1. Zen meditation is a religious practice that above all yields mindfulness, fearlessness, energy, courage, self-discipline, resilience, insight, creativity, focus, and self-reflection as character strengths. All of these qualities can be used to live a more fulfilled life. If we can pay more attention to the reality of our life, we can begin to engage with our actual activities with more wisdom. If we do not know what is going on in any given moment, how can we address the situation? Our ideas and habit patterns will definitely arise and continue to create karma if we do not know what we are doing.

It is possible for us to know where we are in any given situation, but we must factor in our subjectivity, our habit patterns, our old wounds and our emotions. Being more aware, we may choose to examine what is arising, and we may choose to not react because of these unpleasant arisings in our own mind. Our training depends on BECOMING AWARE; it does not depend on our reaching a state where we have become detached from our mind, from other people or from our fantasies. We need to notice everything.

In choosing a teacher, this is an important and appealing characteristic. I remember how happy I was when my own teacher, Sojun Mel Weitsman Roshi, approached my difficult- to catch-mare, Missy. I was tentative with Missy; she would turn her rear end towards me and threaten to kick me when I approached her with a rope to catch her up for saddling. She never actually kicked me, but I became fearful of her and somewhat hesitant. So I approached her before each ride tentatively, and she like some of my other issues, was getting the better of me. I carefully and responsibly explained all of this to Sojun Roshi. However, with a rope in his hand, he walked straight up to Missy, and he put the rope around her neck. I watched him walk up to Missy in his usual solid, straightforward, and unadorned way. This was the same way he approached the altar or led a ceremony; this was the same way he talked to me. I realized that his Zen teaching, his direct, unwavering, grounded and courageous mind would help me approach my own life in that same straight forward manner. At times was awake, courageous, and direct in the moment, and I felt I could learn to do that too.

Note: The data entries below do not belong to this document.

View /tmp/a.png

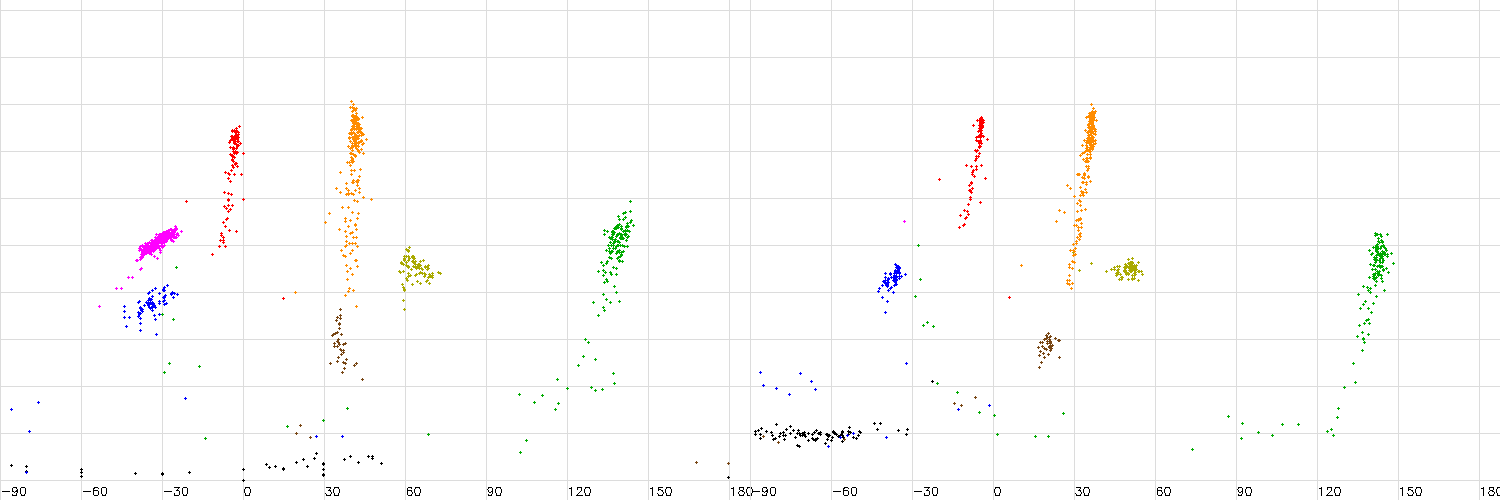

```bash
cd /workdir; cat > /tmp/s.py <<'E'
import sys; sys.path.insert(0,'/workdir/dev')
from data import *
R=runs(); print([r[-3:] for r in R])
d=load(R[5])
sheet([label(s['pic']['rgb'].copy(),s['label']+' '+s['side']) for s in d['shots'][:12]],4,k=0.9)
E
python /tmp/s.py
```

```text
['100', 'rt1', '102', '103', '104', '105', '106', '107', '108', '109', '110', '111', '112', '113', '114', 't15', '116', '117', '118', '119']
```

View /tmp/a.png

2. The second strength of Zen, is that it values the actual practice aspect of meditation entirely seriously. You cannot just think about practicing meditation; reading about Zen is not the same as doing zazen meditation. You need to DO zazen. Doing zazen is like jogging. You can read about jogging and study jogging method, philosophy of running and stories of great runners, but this will not give you the cardiovascular benefits of running. Zen teaching and teachers all offer opportunities for their students to deepen their practice. This means, whether you are lay or priest, empowered or egalitarian, the practice of zazen is the basic teaching, the basic meal through which all Zen students are nourished.

Many spiritual practices offer practice—chanting, bowing, devotion and etc. But Zen engages body, mind and spirit as a primary way to develop spiritual insight. We have an exercise, zazen, that is the essence of our way. While some of us may find the use of traditional forms helpful for approaching this essence, others may not. But, we as Zen people all have a touchstone. Whatever happens in these Sweeping Zen discussions; we all meet in the boundless field of zazen. In speaking to each other, in sharing our passions on Sweeping Zen, we need to remember to return to that field of boundless awareness and kindness, while trying to be honest with each other.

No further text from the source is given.